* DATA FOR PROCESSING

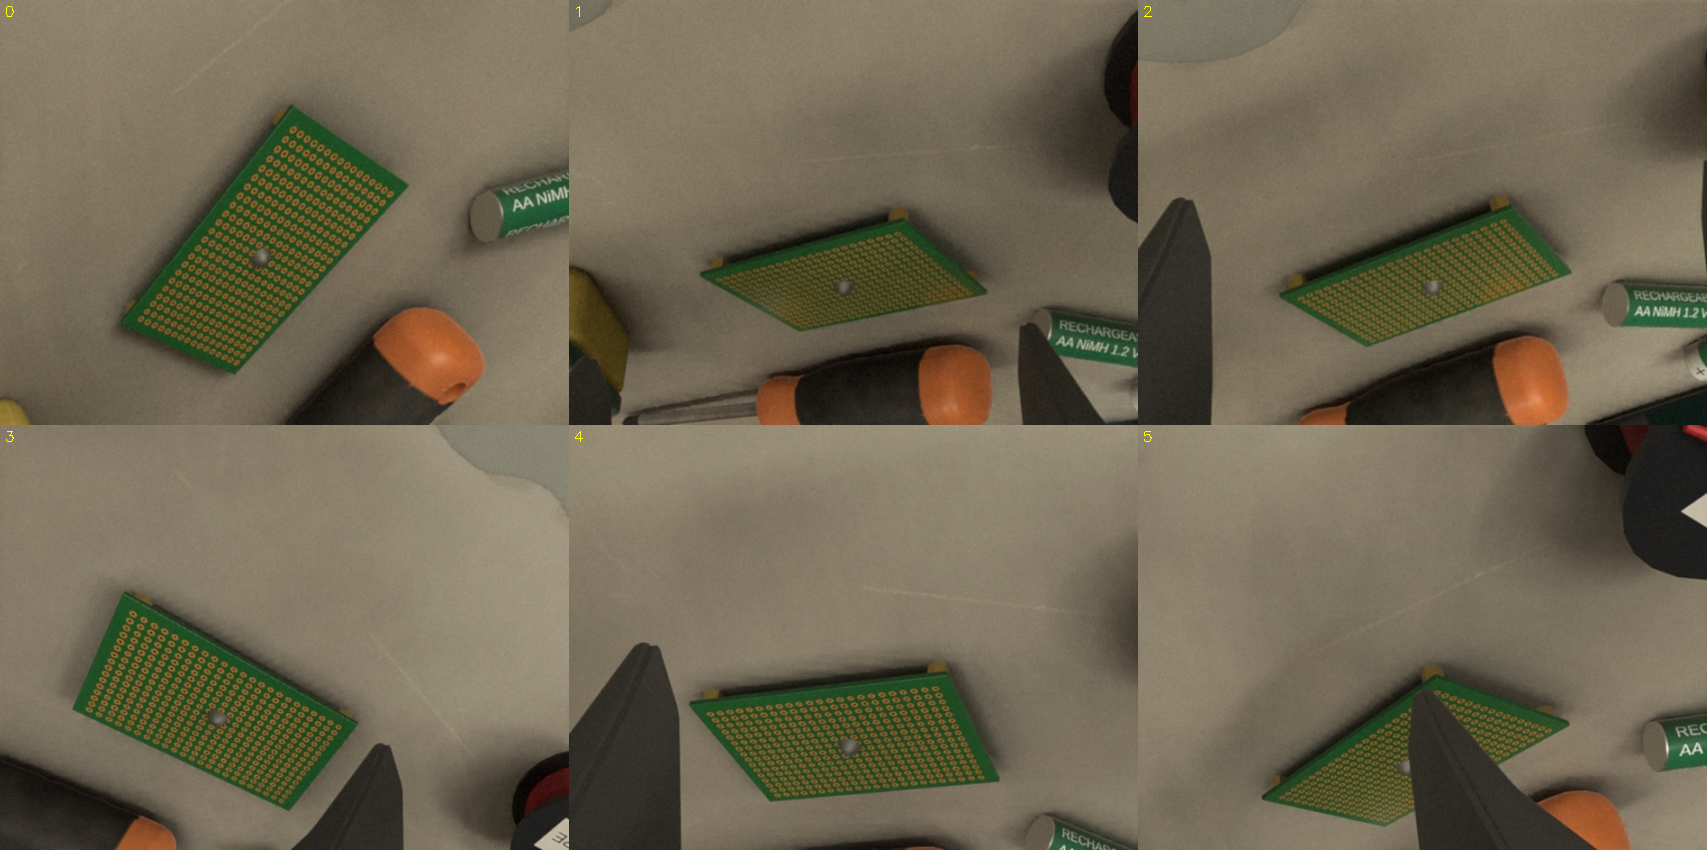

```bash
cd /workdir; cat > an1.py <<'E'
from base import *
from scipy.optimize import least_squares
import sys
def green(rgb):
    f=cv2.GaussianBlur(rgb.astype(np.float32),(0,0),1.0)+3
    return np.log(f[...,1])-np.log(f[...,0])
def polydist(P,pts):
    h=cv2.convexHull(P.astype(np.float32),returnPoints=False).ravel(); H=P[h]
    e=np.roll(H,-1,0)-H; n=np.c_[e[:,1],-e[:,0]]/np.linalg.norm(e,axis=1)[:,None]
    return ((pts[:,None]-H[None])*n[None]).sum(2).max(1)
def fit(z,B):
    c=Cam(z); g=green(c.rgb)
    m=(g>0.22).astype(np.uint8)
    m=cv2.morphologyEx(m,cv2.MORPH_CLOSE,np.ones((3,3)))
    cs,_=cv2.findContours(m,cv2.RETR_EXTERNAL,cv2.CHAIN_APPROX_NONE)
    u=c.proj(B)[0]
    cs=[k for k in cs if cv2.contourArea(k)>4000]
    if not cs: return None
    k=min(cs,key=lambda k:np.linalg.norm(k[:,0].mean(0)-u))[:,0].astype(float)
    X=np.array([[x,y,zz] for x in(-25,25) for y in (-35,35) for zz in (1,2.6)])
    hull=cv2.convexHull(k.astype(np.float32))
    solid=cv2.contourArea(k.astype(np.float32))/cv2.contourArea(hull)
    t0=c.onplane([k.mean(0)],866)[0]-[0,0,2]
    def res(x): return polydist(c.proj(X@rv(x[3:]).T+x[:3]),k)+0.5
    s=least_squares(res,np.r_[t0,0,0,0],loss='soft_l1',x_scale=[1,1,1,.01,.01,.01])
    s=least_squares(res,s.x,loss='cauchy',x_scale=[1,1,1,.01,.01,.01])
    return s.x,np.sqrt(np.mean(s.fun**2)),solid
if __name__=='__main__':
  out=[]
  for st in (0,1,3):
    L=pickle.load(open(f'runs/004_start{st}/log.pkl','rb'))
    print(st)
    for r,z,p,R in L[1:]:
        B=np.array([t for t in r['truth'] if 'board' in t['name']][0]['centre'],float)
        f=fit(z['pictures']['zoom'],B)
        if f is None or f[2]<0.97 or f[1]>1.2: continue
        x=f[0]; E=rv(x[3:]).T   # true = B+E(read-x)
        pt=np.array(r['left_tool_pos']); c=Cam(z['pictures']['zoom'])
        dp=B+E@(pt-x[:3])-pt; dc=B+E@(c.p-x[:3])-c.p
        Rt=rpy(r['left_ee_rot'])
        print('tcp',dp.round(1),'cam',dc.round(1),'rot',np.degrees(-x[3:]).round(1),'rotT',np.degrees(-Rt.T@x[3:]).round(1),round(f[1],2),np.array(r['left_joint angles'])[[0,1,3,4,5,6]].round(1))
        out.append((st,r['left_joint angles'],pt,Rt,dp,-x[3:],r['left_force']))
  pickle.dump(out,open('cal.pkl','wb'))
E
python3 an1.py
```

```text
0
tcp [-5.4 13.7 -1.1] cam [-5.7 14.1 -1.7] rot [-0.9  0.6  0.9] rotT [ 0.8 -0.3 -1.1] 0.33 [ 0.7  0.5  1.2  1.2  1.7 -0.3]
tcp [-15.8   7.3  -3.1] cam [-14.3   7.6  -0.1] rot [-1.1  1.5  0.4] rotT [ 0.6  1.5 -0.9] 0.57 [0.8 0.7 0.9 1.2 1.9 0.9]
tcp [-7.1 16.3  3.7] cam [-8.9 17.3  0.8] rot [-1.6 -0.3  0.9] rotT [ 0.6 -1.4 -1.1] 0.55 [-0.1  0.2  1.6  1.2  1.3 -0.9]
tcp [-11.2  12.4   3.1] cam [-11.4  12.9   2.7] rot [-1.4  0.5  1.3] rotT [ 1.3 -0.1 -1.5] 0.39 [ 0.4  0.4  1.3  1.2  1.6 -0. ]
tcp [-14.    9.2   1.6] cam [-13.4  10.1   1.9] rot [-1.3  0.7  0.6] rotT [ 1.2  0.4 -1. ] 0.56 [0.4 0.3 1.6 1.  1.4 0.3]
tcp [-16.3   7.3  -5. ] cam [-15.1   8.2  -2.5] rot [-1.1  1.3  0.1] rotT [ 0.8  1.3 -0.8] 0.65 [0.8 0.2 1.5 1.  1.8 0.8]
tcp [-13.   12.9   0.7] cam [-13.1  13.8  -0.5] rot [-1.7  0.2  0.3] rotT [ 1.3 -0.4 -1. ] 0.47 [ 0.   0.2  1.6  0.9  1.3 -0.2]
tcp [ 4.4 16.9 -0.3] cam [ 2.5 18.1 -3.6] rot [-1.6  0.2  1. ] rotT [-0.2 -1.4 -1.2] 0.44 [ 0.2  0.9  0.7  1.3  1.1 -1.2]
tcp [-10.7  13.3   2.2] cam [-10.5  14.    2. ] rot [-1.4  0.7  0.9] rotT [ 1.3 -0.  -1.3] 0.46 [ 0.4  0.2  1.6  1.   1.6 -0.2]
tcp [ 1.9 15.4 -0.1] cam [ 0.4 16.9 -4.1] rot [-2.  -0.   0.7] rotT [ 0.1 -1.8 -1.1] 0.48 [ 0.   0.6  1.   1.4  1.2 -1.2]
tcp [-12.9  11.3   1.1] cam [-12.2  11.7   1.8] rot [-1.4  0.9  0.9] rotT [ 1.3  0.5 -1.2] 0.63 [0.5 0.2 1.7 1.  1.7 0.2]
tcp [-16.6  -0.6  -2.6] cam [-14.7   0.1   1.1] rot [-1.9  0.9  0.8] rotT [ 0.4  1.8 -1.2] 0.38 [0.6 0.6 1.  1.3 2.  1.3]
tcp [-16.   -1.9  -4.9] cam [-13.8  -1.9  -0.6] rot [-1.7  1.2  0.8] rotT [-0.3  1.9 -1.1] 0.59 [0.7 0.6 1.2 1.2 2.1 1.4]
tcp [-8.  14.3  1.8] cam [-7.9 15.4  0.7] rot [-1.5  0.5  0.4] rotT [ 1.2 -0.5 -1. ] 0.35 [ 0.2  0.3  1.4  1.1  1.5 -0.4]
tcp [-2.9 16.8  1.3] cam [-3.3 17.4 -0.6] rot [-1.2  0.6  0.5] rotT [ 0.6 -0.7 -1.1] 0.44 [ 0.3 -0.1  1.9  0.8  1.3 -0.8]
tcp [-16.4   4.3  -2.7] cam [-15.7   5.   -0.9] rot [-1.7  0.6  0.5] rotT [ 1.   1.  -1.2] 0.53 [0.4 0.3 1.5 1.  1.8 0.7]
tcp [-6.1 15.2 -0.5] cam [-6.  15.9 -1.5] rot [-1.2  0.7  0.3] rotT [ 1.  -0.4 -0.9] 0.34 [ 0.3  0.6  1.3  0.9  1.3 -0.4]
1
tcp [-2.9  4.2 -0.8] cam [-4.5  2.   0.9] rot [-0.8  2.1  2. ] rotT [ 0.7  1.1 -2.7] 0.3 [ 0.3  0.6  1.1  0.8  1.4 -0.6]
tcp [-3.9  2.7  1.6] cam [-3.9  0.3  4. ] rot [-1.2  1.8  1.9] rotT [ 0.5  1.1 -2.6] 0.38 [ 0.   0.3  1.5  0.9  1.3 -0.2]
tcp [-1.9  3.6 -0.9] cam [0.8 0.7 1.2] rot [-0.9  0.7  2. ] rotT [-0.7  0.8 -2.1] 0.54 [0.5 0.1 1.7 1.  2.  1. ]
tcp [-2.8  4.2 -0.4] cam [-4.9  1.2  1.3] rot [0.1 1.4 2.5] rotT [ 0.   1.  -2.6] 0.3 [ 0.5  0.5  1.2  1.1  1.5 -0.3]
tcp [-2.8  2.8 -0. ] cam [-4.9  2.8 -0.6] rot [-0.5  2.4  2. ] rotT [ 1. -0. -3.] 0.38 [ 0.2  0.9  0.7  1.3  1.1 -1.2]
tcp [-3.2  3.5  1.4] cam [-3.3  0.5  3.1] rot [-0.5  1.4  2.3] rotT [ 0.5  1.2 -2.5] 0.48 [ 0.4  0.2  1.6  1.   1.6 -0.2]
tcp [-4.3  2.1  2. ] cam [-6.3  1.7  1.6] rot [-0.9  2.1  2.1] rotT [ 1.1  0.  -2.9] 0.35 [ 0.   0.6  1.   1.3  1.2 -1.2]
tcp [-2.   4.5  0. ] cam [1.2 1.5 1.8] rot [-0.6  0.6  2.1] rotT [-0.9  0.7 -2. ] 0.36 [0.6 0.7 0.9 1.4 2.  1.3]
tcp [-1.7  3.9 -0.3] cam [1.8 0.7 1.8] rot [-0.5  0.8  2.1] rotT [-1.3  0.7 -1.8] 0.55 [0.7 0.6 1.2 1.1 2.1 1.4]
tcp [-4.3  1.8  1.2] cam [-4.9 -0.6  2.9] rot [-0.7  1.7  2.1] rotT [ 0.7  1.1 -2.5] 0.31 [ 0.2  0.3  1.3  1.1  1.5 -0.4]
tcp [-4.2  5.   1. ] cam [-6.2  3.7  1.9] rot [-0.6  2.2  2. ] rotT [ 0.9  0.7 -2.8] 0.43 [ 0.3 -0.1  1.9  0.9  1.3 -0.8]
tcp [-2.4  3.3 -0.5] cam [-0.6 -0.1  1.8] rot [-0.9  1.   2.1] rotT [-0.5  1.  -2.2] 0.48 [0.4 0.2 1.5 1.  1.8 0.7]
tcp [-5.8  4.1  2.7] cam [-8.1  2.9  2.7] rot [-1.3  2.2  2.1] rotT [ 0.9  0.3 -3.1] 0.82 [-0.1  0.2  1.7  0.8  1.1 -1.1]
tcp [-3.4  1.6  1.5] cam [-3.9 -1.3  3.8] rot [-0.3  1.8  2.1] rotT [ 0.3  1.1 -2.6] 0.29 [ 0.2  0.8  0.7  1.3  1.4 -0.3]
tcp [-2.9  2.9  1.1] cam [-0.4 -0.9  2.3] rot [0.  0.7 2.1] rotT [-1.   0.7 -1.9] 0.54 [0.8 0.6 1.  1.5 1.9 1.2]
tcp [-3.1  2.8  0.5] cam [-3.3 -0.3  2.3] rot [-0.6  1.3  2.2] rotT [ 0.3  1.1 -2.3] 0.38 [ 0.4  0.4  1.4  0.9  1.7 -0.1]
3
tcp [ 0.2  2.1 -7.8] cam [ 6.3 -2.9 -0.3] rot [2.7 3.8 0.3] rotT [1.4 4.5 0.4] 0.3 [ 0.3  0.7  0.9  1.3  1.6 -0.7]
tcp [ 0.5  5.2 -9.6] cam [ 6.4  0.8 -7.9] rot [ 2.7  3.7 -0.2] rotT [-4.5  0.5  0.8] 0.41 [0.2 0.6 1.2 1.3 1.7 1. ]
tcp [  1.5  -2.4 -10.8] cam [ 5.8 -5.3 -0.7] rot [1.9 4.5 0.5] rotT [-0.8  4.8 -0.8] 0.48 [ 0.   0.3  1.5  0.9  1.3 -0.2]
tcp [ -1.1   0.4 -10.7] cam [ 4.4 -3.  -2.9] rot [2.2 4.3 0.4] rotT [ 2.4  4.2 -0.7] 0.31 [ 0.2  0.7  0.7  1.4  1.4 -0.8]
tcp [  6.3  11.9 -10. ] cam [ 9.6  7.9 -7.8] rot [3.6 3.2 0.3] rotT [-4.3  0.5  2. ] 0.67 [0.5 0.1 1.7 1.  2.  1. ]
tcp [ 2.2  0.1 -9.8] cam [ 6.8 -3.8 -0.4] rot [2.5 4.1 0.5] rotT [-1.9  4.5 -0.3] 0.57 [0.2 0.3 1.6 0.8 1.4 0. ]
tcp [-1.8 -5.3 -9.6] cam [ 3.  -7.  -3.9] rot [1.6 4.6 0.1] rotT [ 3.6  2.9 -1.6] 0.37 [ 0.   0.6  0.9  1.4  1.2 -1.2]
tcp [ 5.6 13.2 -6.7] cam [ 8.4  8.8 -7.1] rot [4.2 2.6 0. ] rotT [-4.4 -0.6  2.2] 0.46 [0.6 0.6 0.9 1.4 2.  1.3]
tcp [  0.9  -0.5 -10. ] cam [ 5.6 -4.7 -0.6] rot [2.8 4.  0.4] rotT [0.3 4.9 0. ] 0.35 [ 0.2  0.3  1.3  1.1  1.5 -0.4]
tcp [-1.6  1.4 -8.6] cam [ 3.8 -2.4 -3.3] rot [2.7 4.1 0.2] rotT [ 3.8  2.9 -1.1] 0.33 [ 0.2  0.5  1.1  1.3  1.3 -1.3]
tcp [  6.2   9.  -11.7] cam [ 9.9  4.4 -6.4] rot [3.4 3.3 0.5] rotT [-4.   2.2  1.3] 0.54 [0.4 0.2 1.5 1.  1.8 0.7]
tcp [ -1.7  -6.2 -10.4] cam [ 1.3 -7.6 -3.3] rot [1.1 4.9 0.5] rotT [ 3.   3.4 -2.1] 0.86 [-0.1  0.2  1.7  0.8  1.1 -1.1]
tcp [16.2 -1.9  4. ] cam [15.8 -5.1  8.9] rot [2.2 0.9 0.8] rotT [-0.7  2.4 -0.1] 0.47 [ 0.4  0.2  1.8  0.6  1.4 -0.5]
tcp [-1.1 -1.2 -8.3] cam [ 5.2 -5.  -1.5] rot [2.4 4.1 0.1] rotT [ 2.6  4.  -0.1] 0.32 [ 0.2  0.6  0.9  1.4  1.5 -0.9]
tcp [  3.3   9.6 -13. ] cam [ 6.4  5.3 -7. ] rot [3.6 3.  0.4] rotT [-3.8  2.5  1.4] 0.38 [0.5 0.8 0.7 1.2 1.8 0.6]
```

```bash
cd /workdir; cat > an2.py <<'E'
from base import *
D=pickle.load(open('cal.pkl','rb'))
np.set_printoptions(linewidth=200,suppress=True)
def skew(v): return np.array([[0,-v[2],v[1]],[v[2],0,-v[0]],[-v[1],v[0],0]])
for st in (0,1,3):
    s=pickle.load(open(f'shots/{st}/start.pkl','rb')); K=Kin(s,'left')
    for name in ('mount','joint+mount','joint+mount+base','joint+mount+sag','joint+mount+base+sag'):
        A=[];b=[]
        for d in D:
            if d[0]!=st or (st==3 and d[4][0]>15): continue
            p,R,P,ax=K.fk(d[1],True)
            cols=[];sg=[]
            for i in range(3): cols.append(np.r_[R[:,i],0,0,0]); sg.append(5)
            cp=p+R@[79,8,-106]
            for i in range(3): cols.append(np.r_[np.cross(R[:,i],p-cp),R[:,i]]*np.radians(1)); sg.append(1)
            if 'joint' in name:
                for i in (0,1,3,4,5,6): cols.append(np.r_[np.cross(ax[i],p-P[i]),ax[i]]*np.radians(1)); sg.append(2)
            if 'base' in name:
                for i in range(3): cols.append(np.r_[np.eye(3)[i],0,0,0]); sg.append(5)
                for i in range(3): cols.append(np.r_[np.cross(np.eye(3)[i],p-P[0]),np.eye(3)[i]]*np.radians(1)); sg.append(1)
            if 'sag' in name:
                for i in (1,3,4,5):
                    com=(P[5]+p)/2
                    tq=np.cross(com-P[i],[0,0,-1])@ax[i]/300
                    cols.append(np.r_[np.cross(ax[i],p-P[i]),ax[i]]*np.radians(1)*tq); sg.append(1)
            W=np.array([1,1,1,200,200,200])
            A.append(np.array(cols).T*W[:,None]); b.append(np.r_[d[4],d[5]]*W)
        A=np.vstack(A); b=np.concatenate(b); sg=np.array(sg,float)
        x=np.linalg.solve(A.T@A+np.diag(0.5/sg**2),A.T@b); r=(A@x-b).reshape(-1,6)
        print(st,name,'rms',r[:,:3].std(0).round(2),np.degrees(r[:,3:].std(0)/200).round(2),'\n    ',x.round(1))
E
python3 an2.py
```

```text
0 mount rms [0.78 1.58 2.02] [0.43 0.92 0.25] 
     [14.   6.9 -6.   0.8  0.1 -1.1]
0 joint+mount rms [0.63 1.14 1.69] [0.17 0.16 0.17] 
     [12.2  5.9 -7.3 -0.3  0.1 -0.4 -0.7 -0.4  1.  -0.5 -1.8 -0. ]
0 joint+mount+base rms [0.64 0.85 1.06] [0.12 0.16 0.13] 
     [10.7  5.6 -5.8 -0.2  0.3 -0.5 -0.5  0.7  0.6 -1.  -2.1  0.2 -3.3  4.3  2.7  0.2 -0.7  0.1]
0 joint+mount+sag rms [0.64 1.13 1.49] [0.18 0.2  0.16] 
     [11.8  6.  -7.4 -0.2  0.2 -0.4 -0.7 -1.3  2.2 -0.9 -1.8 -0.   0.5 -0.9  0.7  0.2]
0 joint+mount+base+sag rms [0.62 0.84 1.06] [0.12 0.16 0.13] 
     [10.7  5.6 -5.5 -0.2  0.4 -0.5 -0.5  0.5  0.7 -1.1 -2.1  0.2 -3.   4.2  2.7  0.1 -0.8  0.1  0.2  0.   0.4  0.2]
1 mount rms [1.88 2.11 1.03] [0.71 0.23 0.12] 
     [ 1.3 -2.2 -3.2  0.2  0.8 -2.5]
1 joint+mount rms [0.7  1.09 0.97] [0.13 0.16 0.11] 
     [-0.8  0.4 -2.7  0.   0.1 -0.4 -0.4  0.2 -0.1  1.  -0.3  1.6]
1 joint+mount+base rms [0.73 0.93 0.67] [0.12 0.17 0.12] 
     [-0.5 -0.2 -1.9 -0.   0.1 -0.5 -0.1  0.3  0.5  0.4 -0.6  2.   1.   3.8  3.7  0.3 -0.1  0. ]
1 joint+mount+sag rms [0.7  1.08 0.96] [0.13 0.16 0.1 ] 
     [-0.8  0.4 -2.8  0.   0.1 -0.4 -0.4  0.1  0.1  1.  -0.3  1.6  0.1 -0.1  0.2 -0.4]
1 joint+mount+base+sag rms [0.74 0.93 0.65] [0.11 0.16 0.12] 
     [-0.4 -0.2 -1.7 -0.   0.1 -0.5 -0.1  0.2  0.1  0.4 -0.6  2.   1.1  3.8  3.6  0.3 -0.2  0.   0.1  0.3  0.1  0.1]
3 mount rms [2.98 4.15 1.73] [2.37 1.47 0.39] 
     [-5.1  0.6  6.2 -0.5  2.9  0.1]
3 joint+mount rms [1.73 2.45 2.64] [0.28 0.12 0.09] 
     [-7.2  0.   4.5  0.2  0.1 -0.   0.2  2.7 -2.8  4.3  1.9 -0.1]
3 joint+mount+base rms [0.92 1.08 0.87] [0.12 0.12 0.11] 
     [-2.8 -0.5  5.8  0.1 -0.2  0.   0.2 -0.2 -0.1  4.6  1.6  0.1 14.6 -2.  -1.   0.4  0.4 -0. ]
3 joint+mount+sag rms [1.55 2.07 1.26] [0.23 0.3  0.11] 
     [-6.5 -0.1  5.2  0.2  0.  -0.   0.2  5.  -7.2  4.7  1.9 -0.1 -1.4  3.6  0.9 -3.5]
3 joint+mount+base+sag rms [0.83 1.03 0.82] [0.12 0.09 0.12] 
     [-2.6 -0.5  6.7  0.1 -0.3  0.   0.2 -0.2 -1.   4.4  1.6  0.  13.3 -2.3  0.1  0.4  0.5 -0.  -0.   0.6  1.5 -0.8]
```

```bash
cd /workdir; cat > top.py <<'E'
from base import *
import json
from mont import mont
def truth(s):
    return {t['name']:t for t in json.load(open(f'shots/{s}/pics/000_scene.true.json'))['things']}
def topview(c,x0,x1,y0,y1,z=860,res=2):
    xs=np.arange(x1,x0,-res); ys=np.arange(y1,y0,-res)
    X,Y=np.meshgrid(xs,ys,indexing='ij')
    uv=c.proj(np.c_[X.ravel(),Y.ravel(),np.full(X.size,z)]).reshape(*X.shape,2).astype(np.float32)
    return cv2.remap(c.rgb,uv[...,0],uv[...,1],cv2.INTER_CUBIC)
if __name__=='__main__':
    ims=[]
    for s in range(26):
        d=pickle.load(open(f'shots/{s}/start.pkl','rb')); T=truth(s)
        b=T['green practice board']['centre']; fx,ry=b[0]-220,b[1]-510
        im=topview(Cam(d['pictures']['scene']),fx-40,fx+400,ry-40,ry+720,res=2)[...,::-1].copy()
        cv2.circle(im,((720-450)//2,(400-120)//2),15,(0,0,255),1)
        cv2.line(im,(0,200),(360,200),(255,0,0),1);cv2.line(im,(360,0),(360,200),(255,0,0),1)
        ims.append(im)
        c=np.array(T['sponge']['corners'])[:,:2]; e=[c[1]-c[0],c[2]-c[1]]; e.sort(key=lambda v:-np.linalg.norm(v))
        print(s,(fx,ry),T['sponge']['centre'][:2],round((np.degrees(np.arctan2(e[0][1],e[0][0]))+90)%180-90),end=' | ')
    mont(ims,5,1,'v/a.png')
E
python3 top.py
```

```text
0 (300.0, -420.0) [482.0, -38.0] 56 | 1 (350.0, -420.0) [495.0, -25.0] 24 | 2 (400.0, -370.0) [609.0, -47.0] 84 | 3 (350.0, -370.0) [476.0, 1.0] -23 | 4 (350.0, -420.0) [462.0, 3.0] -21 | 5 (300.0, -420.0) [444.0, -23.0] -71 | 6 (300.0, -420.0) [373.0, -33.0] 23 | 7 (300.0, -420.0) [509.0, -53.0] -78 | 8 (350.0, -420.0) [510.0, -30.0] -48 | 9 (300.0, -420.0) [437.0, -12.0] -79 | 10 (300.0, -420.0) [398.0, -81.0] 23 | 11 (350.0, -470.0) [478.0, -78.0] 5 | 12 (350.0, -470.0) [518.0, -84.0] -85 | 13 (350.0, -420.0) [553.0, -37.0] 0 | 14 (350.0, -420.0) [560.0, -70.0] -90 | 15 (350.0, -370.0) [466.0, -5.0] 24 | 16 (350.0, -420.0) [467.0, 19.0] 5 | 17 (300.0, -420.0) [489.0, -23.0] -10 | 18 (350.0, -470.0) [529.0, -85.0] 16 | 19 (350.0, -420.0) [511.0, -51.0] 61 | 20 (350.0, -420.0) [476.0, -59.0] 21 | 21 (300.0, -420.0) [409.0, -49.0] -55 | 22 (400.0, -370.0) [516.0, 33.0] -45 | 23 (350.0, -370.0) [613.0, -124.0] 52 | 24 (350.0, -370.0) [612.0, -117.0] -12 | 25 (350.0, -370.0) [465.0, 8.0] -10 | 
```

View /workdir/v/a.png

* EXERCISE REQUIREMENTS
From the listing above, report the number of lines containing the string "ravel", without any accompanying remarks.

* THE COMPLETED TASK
2